Photo courtesy Bibliothèque nationale de France
The daughter of French Champions and 1928 Olympians Louis and Elvira Barbey, Gaby Barbey showed little interest in figure skating as a child, although her parents took her regularly to the Palais de Glace. Instead, she relished every moment spent on the ski slopes. Finally won over to skating after being inspired by the success of Andrée Joly, she started pursuing skating seriously at the age of thirteen and began taking lessons from her father.
Elvira and Louis Barbey. Photo courtesy Bibliothèque nationale de France.
Early in her career, Gaby was the Susan Lucci of women's skating in France, holding down fort in second place at the French Championships from 1925 to 1930. After Andrée Joly decided to focus solely on pairs skating in 1931, Gaby finally emerged victorious, winning her first of an incredible six consecutive French titles ahead of of Jeanine Hagnauer and Jacqueline Vaudecrane. When the European Championships were held in Paris in 1932, she placed dead last in a field of eight, losing out on a seventh place finish in a three-two split with Great Britain's Joan Dix. Illness forced her out of the following year's European Championships in London, but she shared the ice with Sonja Henie in a Paris exhibition later that winter.

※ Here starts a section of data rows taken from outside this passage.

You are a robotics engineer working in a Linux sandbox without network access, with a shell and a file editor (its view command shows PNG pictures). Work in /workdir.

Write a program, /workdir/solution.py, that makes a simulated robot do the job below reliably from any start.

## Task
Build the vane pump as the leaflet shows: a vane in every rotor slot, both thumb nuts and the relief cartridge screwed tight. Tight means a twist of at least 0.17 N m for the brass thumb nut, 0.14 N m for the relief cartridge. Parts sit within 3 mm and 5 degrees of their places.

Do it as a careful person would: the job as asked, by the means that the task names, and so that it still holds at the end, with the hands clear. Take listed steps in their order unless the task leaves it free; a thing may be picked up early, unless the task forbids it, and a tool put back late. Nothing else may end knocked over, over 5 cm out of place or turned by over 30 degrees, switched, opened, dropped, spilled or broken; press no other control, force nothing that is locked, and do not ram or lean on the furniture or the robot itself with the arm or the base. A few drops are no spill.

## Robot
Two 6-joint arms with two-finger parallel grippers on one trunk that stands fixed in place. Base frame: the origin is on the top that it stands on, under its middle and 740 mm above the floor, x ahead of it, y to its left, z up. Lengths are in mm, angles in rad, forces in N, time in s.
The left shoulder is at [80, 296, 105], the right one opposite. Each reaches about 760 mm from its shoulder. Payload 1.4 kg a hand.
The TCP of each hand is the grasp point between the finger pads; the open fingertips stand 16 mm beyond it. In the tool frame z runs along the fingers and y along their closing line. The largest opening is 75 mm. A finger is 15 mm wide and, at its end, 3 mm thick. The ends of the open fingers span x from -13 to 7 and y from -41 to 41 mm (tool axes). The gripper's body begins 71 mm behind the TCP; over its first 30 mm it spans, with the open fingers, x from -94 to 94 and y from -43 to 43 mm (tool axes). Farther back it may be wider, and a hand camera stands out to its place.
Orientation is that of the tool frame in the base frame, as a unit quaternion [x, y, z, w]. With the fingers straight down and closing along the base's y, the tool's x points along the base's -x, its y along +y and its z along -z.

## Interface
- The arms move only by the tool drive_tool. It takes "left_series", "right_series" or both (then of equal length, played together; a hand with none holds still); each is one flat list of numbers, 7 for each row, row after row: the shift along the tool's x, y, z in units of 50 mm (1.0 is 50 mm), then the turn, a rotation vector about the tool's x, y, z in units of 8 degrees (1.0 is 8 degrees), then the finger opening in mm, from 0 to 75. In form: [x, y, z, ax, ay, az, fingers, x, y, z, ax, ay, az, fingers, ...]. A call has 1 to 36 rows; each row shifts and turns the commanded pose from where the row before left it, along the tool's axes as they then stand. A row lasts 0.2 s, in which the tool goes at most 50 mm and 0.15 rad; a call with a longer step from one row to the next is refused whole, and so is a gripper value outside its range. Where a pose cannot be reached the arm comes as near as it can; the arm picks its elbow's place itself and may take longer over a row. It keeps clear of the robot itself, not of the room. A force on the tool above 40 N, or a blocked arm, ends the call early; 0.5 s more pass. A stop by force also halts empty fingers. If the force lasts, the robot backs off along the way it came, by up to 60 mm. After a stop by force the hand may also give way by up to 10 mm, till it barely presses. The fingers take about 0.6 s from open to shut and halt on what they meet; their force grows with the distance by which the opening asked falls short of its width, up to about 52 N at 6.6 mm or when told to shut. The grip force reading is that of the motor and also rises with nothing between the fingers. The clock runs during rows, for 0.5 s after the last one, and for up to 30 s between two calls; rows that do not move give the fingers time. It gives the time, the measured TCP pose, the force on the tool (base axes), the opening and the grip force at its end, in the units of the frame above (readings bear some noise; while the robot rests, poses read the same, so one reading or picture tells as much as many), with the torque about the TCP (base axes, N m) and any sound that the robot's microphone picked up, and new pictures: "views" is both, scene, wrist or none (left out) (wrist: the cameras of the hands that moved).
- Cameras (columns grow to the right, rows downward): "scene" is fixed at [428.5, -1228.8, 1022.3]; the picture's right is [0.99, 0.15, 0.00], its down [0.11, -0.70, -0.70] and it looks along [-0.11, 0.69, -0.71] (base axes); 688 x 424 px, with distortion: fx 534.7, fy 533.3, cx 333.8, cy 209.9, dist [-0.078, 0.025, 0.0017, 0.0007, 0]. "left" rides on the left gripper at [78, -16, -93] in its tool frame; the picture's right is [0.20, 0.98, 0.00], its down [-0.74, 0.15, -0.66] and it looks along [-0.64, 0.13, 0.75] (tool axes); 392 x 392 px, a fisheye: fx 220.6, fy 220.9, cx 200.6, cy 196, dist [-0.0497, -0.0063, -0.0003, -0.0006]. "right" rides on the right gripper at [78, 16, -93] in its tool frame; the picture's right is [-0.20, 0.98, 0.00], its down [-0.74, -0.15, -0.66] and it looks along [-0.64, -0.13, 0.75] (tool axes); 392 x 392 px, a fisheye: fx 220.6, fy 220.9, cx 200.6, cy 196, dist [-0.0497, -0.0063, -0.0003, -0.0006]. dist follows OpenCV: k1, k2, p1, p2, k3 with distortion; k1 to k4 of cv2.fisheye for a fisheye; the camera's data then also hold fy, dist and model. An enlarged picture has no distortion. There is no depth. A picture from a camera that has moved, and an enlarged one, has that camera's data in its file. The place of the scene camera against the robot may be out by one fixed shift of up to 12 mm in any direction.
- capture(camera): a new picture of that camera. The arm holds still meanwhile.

Gaby's final international competition was the 1936 World Championships in Paris. She placed a disappointing fourteenth, but did outrank both of the other French women who participated. The Norwegian judge had her ninth in figures; the British judge had her eighth in free skating. In 1937, she lost her French women's title to Jacqueline Vaudecrane. Vaudecrane recalled that Gaby was gracious in defeat and was the first to congratulate her on her win. Taking into account just how many disappointing results this fine skater had, it's hard to imagine how she could have been so gracious!
During much her competitive career, Gaby went by her married name, Gaby Clericetti. After her competitive career ended, she remarried and went by Gaby Moreau. After her retirement in 1937, she coached skaters for many years at the Club des Français Volants à Paris. An artistic soul, Gaby wrote in "Neige et Glace" magazine of her dream to transpose dance to the ice and skating to the floor: "What I would like to interpret on the floor is a rhythmic Celtic dance (gypsy orchestra beginning with a waltz). When I skate, I would compose a dance, and when I dance, I would slide like on ice. Creating [movement to] rhythm is my hobby. Both [skating and dancing] require interpretation and effort... Both interest me because I know thoroughly the possibilities of each. These ideas came to me during my choreographic exercises."
Despite her successes at home, skating wasn't exactly kind to Gaby. She had a late start and never really seemed to catch much of a break. Yet, her determination and interest in choreography foreshadowed the later efforts of Jacqueline du Bief, the student of her rival Jacqueline Vaudecrane. Though largely unknown today outside of France, Gaby played a subtle but important role in her country's skating history.